Baptiste MYLONDO, enseignant en économie et philosophie politique appartient au collectif Utopia ; il défend le revenu universel avec le collectif « Pour un Revenu Social » (POURS). Pour lui, le revenu universel est une proposition audacieuse, désirable, innovante, susceptible de changer la vie. Dans son intervention il présente les différents projets de revenu universels : ceux de droite, ceux de gauche, ceux qui ne sont ni de droite ni de gauche.
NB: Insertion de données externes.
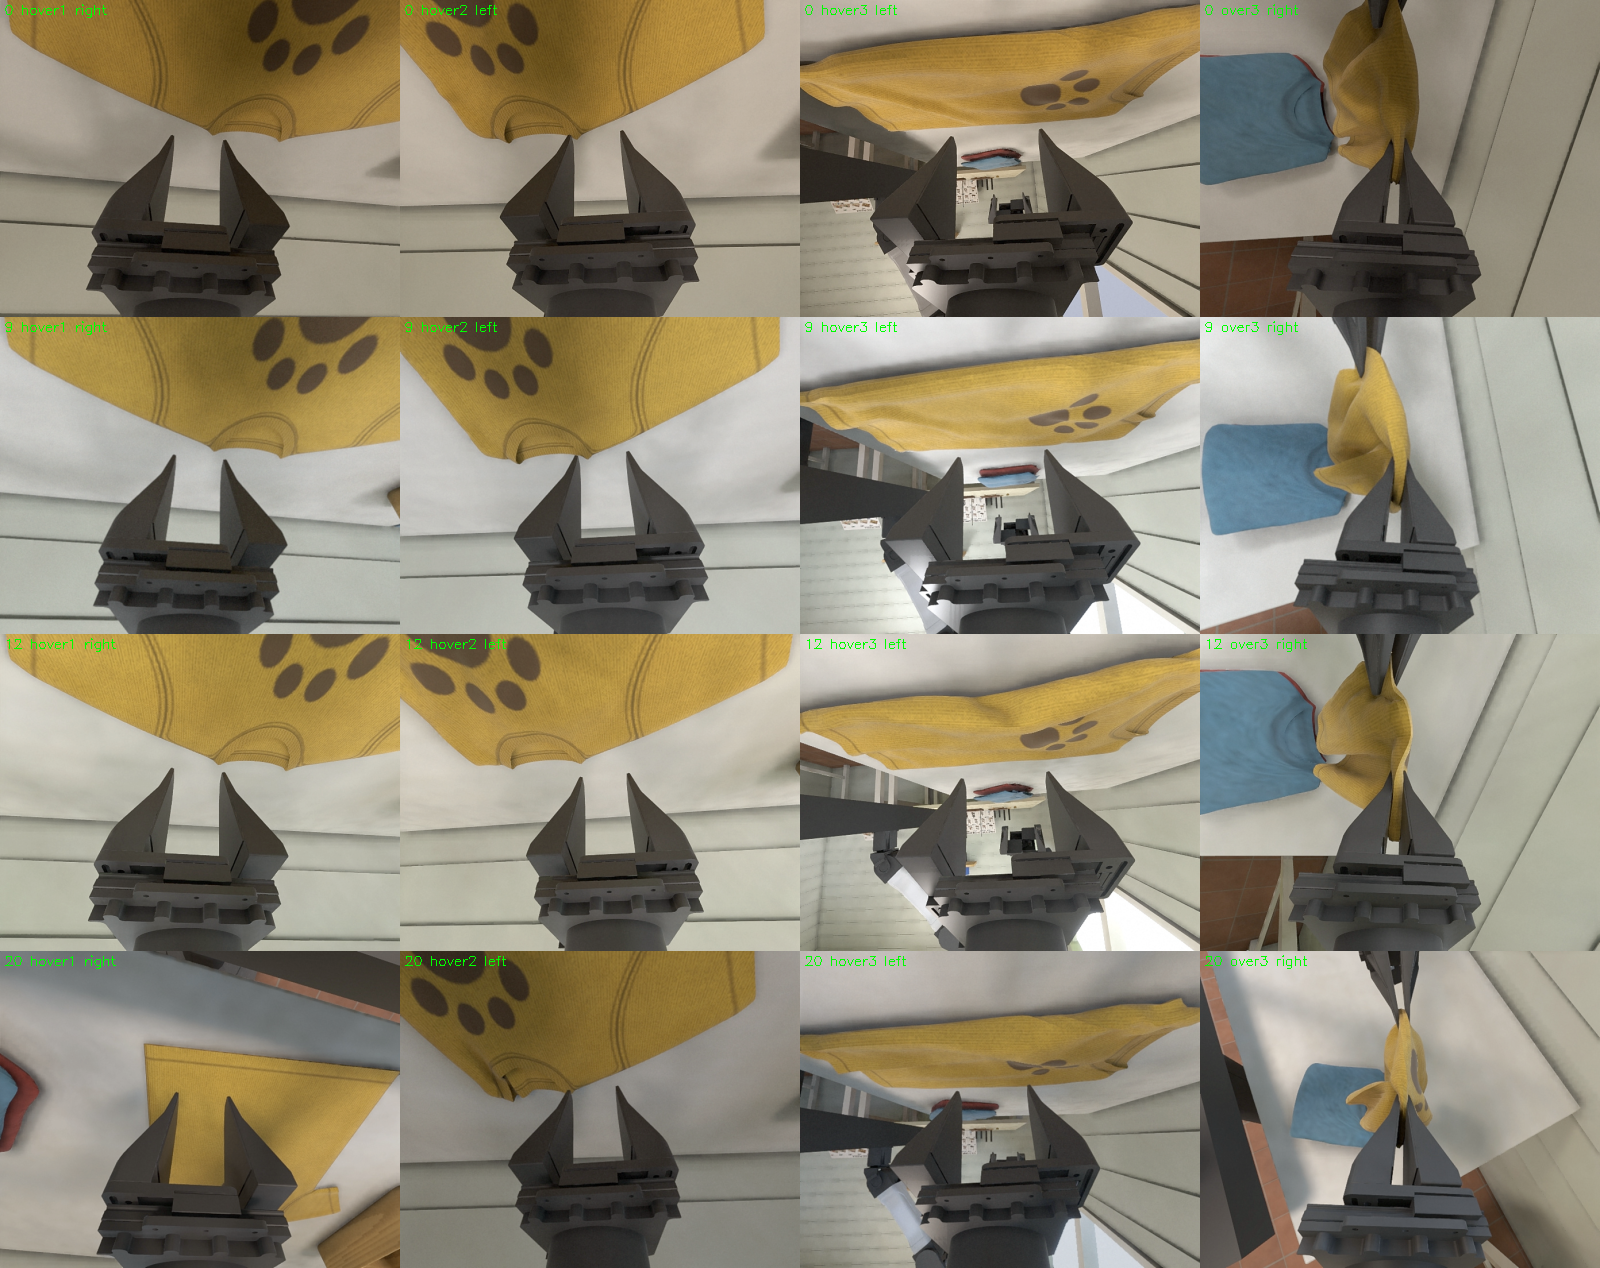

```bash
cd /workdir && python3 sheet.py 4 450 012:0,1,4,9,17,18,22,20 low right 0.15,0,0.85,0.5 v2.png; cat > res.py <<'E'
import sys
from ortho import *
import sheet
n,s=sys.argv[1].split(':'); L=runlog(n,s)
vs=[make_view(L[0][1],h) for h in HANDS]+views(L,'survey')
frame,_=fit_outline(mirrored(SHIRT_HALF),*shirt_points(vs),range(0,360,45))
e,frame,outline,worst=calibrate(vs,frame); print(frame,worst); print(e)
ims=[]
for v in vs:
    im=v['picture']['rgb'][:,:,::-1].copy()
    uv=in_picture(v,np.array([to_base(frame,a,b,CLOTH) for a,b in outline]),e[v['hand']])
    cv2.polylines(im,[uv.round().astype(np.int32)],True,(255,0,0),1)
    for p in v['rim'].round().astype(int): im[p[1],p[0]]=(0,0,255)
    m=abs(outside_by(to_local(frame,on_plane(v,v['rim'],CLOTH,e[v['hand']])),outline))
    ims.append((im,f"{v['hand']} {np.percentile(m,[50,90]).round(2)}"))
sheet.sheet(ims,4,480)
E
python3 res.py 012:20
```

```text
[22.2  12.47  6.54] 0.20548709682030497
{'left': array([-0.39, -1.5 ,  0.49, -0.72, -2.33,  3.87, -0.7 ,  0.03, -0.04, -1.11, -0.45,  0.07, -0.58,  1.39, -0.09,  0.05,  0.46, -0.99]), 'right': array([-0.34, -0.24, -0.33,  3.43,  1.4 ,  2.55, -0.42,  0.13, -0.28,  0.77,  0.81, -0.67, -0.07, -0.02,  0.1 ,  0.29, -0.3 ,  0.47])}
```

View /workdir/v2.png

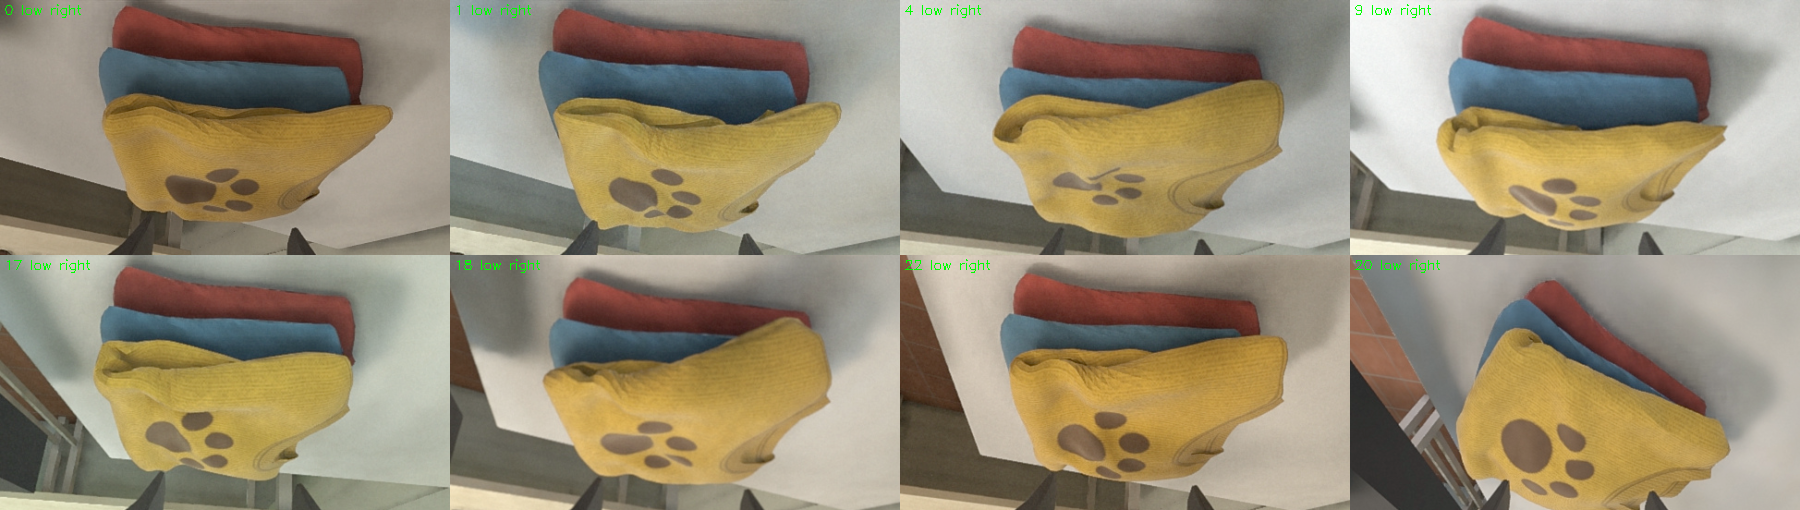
A gauche, il observe deux types de démarches : l’une fondée sur le droit au revenu, l’autre fondée sur la reconnaissance du fait que tout le monde, quelles que soient ses activités, participent à l’enrichissement collectif. C’est cette deuxième démarche qu’il soutient, démarche articulée à l’extension du champ de la gratuité, à la remise en cause de la spéculation lucrative, au plafonnement des revenus ; ce n’est donc pas une proposition libérale mais un projet revendiquant un droit au travail libéré du devoir d’emploi.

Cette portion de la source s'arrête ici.